Bien sûr, ignorer les hyperliens est toujours possible, c'est l'espace de liberté qu'ils incluent aussi; ils relèvent de l'acte décisif de chacun·e derrière son écran◊  Ils constituent cependant un pendant des bibliographies exhaustives d'articles & ouvrages davantage académiques... Les hyperliens étoffent le matériau virtuel présenté, l'épaississent en quelque sorte, lui offrent une amplitude multidimensionnelle◊

Ces précisions étant apportées sous forme condensée (si si !!!), il est temps d'aborder The heart of the matter


Bruno Poncharal

Dans la continuité de, & conforté par deux articles écrits par Bruno Poncharal pour la revue de philosophie en ligne NOESIS,

embarquement au long cours dans cette belle prose philosophique whiteheadienne intitulée Modes of Thought (Modes du penser, proposition de traduction): ces neuf conférences à la fluidité toute anglo-saxonne ont été rassemblées par leur auteur en 1938 pour constituer un volume◊  S'offre dans cet ouvrage, à la postérité intéressée, une synthèse très dynamique de l'approche originale qu'il fait de la philosophie analytique◊

Les deux articles de Bruno Poncharal offrent, eux, une approche lumineuse du style de Whitehead dans sa dernière oeuvre◊  Ils sont un plaidoyer pour tout·e philosophe à lire le texte dans la langue d'origine & et à ne pas dépendre de béquilles traductives◊  Ce point de vue est développé sur Nulle Part par ailleurs


Prendre un·e philosophe par la fin

La décision d'aborder la dernière oeuvre d'un·e philosophe n'est pas neuve sur Nulle Part:

  • déjà Poétique de la Terre était à l'époque de sa parution la dernière somme en date d'Augustin Berque; il a bien sûr continué à publier & moi à le suivre de plus loin◊ 
  • A suivi L'Éthique de Spinoza; d'autres par la suite◊
  • Voici maintenant Modes of Thought qui est une manière de « grasp the topic in the rough », comme le formule Whitehead dès la page 6 à propos du « development of intelligence », qui, par ailleurs, se verrait bien proposé comme quasi-synonyme de good sense figurant dans le dernier paragraphe de la neuvième & dernière conférence (voir plus bas sous le titre La dernière phrase de l'ouvrage)
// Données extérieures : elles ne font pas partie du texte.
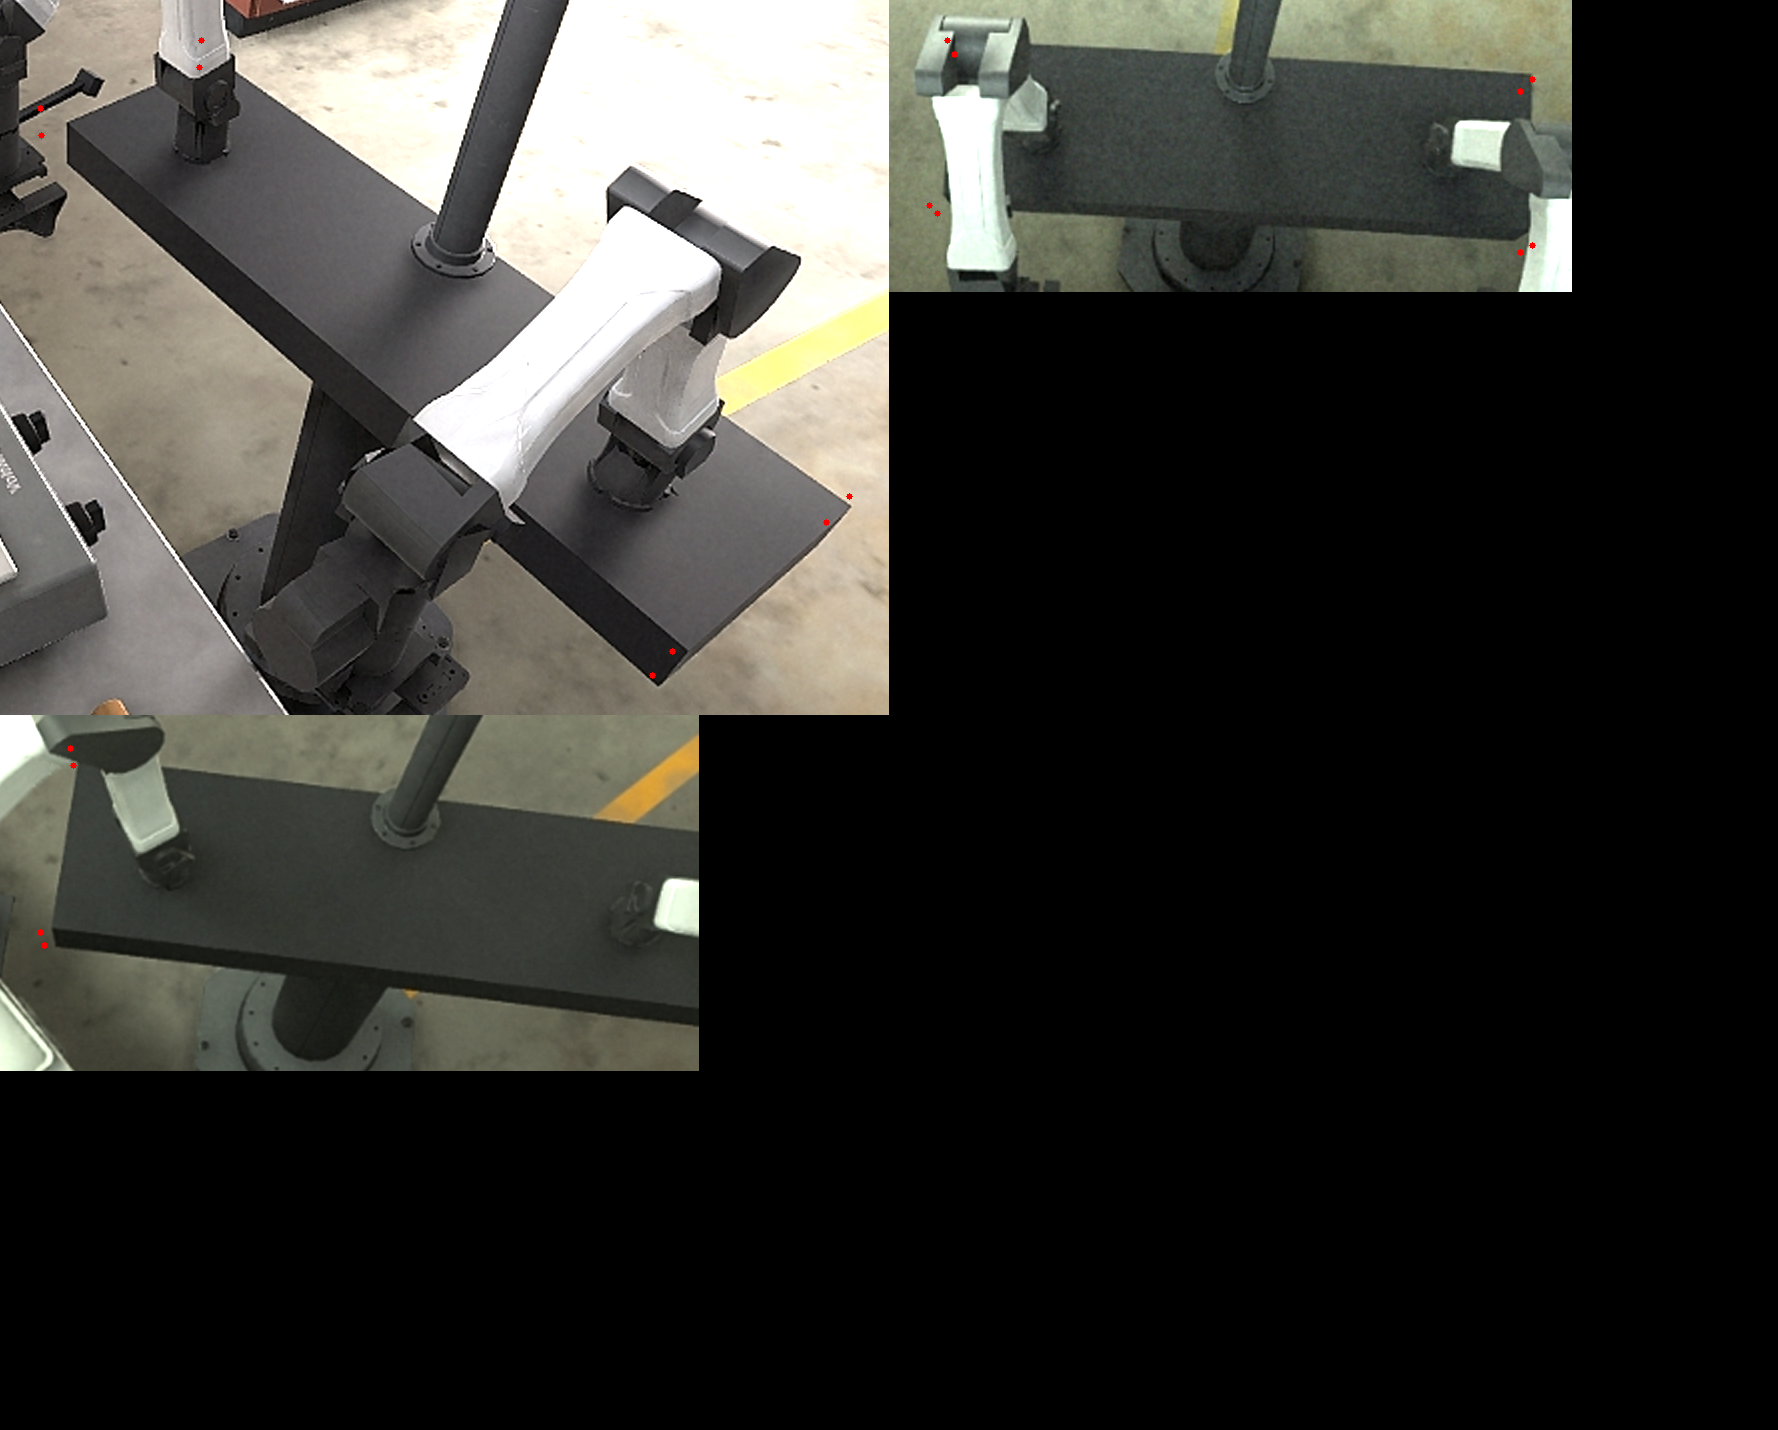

Lire dans le texte (in the rough) sans l'intermédiaire d'une traduction puisque j'ai, comme je le détaille plus bas, après le titre D'où je parle ?, développé mes capacités d'accès à la littérature mondiale en langue anglaise en tant qu'angliciste◊  Se lisent indifféremment le français & l'anglais; les compétences ne s'originent pas à mêmes sources, mais les fleuves qui s'en écoulent son de débits similaires – vitesse de lecture notamment, mais aussi ampleurs lexicale & syntaxique ainsi que l'usage intuitif de la langue◊

C'est d'ailleurs au nom d'un raisonnement similaire que s'est aussi mis en ligne une levée de lièvre prépositionnel à propos du dernier et très utile ouvrage publié par Monsieur Didier Debaise◊  L'apparemment (je ne ai pas eu cette traduction en main) très insuffisante traduction de Modes of Thought en français chez Vrin (2004) plaide également en faveur d'un accès direct au texte◊  Si vous lisiez cet essai sur le lièvre prépositionnel, vous y sauriez qu'il n'est pas obligatoire d'être angliciste pour aborder Whitehead dans le texte original; des stratégies de lecture experte d'une langue étrangère sont intégrables (voir ci-dessous)◊  Des compétences de lecture sont disponibles à des lectrices & lecteurs ayant déjà une maitrise satisfaisante de la langue anglaise◊  Voir le très utile Niveau Seuil mis au point par le Conseil de l'Europe à ce propos◊  Il inclut notamment une mise à jour récente de descripteurs incluant aussi la langue des signes◊

Le parcours qui s'entame ici pourra sembler à priori décousu mais il est (sup)posé qu'en cours d'assemblage (le terme est de Whitehead), il pourrait s'(auto-)organiser dans une forme de cohérence évolutive◊  Ou pas◊  En voiture, Simone !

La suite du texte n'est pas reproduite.